QA is a strategic resource, not a tactical one

A core problem that is often seen within teams and organizations prior is how QA is seen and used. Very often, QA is a member of the team or some other department that code is “thrown over the wall to” as a last step in the process. This often leads to bottlenecks and can even create an adversarial relationship between Engineering and QA.

The truth is, the way QA is treated is not fair and nor is it sensible. I always ask teams “how often has QA been given 4 features to test at 445pm the day before the Sprint Demo?”. And each time, this is not an exception, it is consistent. And of course, QA finds issues and results in the whole team staying late or “living with bugs”. The major mistake that is made

The truth is, this creates a bottleneck with QA, a rather unfair one at that. How often has QA been asked to work long hours the day before the sprint ends after being given 5 features that “just finished and need testing”? This is not acceptable and underlines the misunderstanding organizations have for QA.

QA is not responsible for testing, per se, they are responsible for guiding testing and to ensure it is happening. Testing, ultimately, falls to developers as they are the closest to the code and have the best understanding of it. This is why automated testing (unit in particular) is so vital to the “safety net” concept. Getting developers to understand that testing and writing tests is their responsible is vital to adopting DevOps culture.

This is not to say QA does NO testing, they do. But it is more strategic in nature; aimed at exploratory testing and/or ensuring the completness of the testing approach. They also lead in the identification of issues and their subsequent triaging. Key to high function teams is, whenever an issue is found, the team should remediate it but also create a test which can prevent it from appearing in the future. As the old saying goes “any problem is allowed to happen once”.

Moving away from this relience on the QA department/individual can feel rash to teams that have become overly dependant on this idiom. But rest assured, the best way forward is to focus on automation to create and maintain a suitable safety net for teams.

Safety Nets Take Time

Even introducing 1000 unit tests tomorrow is not going to immediately give your developers the confidence to move faster. Showing that you can deploy 6x a day is not going to immediately see teams deploying 6x a day. Confidence is earned and, there is a saying, “you only notice something when it breaks”. DevOps is not a magic bullet or even a tool – it is a cultural shift, one that, when properly done, touchest every corner of the organization and every level, from the most junior developer to the CEO.

The culture implores participants to constantly challenge themselves and application to ensure that safety measures in place work correctly and complete. High functioning teams want to break their systems, notable Netflix will often break things in Production intentionally to ensure failsafes are working properly.
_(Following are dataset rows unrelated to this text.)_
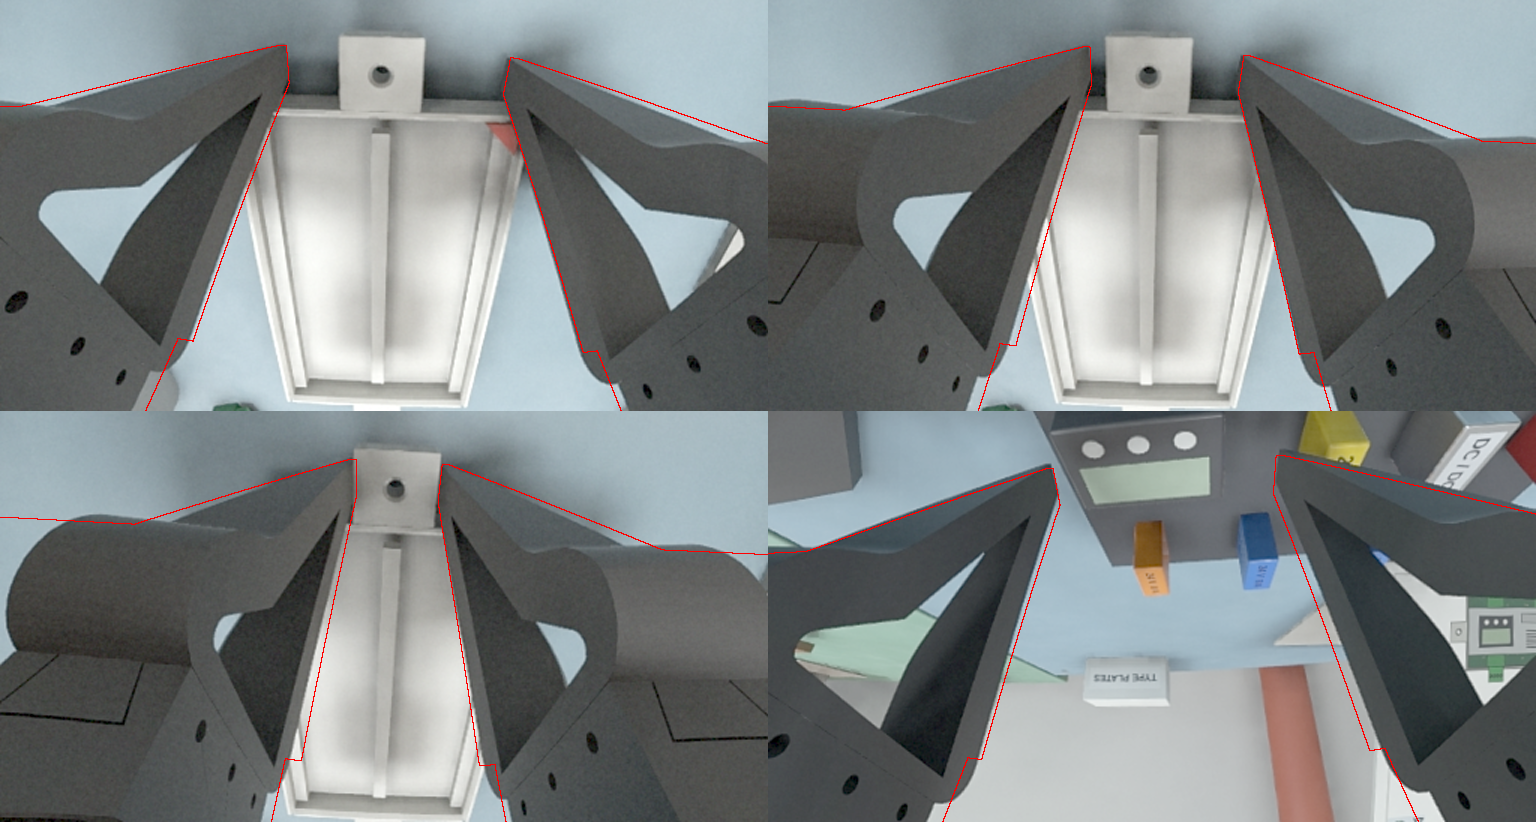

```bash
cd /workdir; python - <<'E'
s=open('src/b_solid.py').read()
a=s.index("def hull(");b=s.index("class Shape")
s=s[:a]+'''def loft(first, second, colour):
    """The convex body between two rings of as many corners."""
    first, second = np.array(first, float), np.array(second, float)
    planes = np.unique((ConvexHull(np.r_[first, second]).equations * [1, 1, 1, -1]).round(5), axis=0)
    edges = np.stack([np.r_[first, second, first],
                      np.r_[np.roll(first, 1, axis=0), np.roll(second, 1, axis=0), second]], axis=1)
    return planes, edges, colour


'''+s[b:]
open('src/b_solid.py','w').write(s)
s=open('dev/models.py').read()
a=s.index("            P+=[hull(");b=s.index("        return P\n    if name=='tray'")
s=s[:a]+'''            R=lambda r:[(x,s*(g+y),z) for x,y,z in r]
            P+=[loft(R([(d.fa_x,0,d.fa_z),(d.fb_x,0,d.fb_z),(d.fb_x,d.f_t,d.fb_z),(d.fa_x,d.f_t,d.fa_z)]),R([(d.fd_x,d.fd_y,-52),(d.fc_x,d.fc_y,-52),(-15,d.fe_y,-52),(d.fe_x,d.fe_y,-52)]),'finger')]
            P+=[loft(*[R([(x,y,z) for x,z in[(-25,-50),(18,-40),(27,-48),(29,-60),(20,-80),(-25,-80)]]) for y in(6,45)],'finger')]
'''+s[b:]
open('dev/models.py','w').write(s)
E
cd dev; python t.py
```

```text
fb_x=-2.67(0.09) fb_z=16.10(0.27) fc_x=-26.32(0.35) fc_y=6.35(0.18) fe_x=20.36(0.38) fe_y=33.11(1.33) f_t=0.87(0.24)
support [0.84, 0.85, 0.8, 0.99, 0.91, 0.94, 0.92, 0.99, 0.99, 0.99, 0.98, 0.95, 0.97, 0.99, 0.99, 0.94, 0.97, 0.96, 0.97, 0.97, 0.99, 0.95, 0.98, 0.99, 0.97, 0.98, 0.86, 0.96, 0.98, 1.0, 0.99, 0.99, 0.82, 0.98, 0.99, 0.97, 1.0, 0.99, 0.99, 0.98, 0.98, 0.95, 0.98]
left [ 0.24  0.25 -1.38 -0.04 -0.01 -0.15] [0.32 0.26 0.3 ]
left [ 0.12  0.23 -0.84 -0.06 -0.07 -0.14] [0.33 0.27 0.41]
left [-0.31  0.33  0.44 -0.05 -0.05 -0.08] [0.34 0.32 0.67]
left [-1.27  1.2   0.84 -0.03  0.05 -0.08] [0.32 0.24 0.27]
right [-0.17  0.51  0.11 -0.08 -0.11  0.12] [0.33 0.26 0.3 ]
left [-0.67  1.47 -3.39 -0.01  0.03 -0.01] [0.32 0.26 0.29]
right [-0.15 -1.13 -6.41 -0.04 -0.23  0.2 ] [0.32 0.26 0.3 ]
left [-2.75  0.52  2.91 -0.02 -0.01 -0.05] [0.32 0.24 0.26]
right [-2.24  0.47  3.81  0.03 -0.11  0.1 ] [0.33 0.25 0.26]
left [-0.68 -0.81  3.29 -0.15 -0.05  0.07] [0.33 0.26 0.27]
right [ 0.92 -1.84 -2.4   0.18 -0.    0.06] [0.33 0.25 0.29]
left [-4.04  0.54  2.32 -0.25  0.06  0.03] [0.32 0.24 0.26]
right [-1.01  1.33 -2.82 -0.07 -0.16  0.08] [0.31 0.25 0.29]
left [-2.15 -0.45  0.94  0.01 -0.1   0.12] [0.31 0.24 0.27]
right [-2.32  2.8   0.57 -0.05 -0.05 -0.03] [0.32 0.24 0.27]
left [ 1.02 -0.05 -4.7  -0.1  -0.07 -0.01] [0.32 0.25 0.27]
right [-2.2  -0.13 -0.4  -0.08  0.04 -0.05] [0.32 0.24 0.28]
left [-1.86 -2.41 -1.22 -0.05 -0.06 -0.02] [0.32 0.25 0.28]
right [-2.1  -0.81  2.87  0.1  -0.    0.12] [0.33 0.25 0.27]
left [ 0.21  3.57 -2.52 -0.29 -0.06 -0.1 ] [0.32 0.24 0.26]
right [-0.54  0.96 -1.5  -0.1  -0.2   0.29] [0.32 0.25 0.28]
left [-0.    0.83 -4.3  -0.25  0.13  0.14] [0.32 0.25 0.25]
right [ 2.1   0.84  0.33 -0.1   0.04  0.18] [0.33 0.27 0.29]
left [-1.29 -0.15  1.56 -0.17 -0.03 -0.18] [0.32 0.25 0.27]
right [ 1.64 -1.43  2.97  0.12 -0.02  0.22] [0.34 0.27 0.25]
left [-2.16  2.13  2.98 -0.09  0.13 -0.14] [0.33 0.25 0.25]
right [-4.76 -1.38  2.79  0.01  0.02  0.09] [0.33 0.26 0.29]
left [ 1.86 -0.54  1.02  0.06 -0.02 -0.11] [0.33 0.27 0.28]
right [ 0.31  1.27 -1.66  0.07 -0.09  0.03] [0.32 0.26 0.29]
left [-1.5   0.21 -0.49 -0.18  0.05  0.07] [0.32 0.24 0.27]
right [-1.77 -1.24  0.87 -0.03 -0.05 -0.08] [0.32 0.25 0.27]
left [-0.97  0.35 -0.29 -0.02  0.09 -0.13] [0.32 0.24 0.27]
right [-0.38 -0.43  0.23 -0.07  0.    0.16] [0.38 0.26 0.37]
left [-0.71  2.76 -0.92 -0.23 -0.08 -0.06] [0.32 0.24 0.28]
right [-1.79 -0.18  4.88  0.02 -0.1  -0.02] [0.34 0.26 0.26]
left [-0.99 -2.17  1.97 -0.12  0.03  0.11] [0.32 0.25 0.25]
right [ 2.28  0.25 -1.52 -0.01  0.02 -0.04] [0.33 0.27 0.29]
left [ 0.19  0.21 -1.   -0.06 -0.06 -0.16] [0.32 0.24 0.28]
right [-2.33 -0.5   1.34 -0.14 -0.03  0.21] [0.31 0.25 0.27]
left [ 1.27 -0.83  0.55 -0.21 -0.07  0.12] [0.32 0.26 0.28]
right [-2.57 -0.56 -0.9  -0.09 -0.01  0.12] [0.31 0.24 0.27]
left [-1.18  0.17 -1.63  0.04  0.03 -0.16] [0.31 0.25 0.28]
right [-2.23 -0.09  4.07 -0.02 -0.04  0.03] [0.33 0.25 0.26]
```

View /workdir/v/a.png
More canonically, if a test never breaks, how do we know it works at all? This is the reason behind the Red-Green-Refactor development methodology (https://www.codecademy.com/articles/tdd-red-green-refactor). I see a lot of teams simply write tests with the assumption that they work, without actually creating a false condition to test if they break.

But the effort is worth it to move faster and see higher quality. In addition, adopting this aspect of DevOps culture means teams can have higher confidence in their releases (even if they are not deploying all the time). This makes for decreased burn out and better morale/productivity. Plus, you get a full regression suite for free.

I plan to continue this series by diving more deeply into many of the concepts I covered here with unit testing likely being the next candidate.